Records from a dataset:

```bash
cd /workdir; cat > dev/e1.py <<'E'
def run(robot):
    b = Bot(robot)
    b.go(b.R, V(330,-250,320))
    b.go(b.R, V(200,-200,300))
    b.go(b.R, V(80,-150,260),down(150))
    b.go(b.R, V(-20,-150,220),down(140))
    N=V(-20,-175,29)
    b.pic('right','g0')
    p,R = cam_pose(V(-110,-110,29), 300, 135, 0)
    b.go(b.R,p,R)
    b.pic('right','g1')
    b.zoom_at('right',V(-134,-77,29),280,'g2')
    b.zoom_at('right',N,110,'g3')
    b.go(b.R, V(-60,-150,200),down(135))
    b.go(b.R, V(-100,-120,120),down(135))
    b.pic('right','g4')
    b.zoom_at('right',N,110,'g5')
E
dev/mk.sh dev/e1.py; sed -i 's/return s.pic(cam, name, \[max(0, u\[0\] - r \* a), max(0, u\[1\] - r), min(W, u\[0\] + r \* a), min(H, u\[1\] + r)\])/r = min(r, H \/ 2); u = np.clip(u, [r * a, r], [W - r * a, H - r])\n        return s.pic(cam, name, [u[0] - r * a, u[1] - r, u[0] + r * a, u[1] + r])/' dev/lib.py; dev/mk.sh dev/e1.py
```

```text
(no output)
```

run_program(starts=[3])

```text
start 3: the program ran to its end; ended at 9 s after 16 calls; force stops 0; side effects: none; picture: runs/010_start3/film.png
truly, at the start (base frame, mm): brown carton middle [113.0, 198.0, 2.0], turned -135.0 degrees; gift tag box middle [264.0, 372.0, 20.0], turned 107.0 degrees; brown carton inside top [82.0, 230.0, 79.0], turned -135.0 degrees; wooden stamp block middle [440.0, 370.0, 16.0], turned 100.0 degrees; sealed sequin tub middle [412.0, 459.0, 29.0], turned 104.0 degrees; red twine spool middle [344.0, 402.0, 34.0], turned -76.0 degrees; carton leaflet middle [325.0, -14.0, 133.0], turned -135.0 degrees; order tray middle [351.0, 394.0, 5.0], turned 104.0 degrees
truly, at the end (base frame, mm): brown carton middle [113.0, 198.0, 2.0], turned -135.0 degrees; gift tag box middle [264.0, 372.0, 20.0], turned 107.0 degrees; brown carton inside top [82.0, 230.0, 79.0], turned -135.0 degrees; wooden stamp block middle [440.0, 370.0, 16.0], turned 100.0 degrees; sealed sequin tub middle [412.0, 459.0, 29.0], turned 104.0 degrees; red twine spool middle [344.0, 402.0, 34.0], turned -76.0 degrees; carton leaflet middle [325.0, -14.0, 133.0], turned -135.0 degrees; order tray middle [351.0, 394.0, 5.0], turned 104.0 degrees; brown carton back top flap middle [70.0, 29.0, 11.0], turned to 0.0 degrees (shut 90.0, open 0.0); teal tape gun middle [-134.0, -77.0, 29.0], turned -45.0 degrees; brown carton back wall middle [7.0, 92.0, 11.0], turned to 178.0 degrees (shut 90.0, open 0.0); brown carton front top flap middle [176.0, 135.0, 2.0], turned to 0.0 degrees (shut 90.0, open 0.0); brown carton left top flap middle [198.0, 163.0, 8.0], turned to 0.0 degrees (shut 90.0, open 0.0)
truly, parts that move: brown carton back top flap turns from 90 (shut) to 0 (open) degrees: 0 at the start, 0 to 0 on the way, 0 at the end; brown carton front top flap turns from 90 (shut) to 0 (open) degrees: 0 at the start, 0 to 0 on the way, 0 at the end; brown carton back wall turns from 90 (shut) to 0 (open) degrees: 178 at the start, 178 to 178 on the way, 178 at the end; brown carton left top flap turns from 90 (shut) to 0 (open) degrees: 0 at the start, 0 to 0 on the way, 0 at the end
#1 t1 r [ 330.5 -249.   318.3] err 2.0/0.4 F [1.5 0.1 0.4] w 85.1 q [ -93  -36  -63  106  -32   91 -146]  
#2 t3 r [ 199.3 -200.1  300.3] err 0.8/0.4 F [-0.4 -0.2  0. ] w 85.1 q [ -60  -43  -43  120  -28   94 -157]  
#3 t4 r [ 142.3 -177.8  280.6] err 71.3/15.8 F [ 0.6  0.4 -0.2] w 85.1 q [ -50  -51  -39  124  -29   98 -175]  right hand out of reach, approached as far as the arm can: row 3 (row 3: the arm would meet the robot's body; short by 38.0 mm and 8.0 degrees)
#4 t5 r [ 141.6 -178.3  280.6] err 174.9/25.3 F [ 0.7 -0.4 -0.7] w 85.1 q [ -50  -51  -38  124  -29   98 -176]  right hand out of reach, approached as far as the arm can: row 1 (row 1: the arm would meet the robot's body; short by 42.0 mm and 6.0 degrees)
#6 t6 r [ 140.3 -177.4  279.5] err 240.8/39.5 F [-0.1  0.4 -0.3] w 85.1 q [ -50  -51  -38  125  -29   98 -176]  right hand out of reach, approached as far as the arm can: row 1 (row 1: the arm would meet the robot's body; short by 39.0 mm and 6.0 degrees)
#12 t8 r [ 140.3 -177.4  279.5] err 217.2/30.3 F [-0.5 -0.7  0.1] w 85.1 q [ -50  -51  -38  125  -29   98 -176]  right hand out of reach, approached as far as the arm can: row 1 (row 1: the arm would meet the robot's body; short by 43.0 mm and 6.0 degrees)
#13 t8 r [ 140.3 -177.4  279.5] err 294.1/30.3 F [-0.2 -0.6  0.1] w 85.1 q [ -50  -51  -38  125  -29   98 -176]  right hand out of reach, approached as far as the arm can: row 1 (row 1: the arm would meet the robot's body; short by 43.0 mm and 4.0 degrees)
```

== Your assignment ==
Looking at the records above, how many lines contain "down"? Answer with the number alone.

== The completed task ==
4